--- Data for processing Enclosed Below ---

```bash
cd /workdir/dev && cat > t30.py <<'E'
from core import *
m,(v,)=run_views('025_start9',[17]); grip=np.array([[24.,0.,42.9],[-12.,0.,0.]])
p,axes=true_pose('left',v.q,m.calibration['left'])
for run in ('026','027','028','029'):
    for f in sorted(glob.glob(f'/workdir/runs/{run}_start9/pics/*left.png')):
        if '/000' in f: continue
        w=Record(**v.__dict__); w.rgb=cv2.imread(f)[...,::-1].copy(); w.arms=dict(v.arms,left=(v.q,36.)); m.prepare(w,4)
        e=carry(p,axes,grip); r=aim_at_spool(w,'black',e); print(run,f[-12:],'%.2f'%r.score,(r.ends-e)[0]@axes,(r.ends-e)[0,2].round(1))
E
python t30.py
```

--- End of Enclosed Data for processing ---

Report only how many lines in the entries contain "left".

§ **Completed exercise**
3